Possible Planned Neuromuscular Indications
Pending the outcome of Phase 1 results, we will conduct a Phase 2 trial with ACE-2494. There are four indications we could choose from when designing the Phase 2 trial, including:
Amyotrophic lateral sclerosis (ALS) is a group of rare neurological diseases that involve the nerve cells responsible for controlling voluntary muscle movement, including chewing, walking, and talking. ALS affects about 12,000 people in the U.S., and there is currently no cure or effective treatment to halt or reverse the progression of the disease.
Duchenne muscular dystrophy (DMD) is a genetic disorder characterized by progressive muscle degeneration and weakness, caused by an absence of dystrophin— a protein that helps keep muscle cells intact. DMD affects about 14,000 patients in the U.S., primarily boys, and symptoms include muscle weakness beginning with the hips, pelvic area, thighs and shoulders, and moving to the skeletal (voluntary) muscles in the arms, legs and trunk. By the early teens, the heart and respiratory muscles are often affected. Although there is currently no cure, based on recent medical advances, the life expectancy has increased from early teens to the early 30s.

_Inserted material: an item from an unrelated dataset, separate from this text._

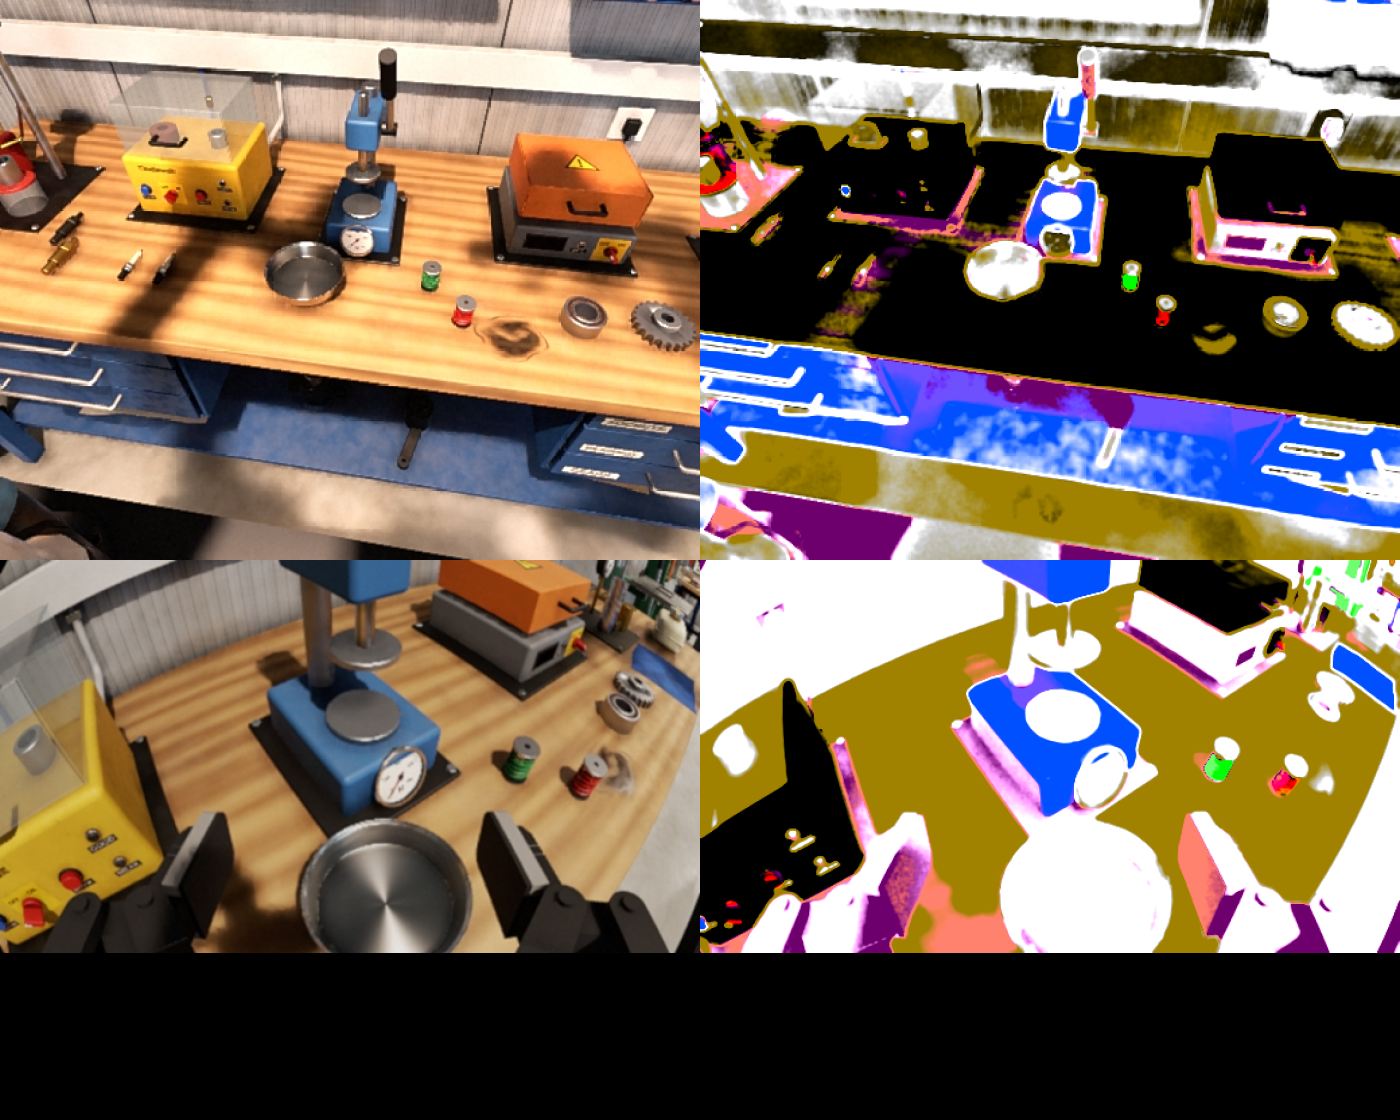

Facioscapulohumeral muscular dystrophy (FSHD) is one of the most common muscular dystrophies, a progressive, degenerative and often debilitating disorder that affects about 20,000 people in the U.S. Many of these patients have trouble walking and running, and develop upper arm muscle weakness, ultimately limiting their ability to perform daily tasks, such as eating or getting dressed. It is estimated that 20 percent of people with FSHD require the use of a wheelchair at least some of the time. Current management for the disease is primarily limited to physical and occupational therapy and certain surgical interventions.
Spinal muscular atrophy (SMA) is a genetic disease which involves the loss of nerve cells called motor neurons in the spinal cord. This affects voluntary muscle movement and leads to muscle wasting which impacts activities such as crawling, walking, sitting up, and controlling head movement. In severe cases, the muscles used for breathing and swallowing are affected as well. There are many types of spinal muscular atrophy, but the most common form of SMA affects muscles closest to the center of the body, including the shoulders, hips, thighs and upper back. It is estimated that about 10,000 people in the U.S. have SMA, and treatment options for the progressive disease are limited.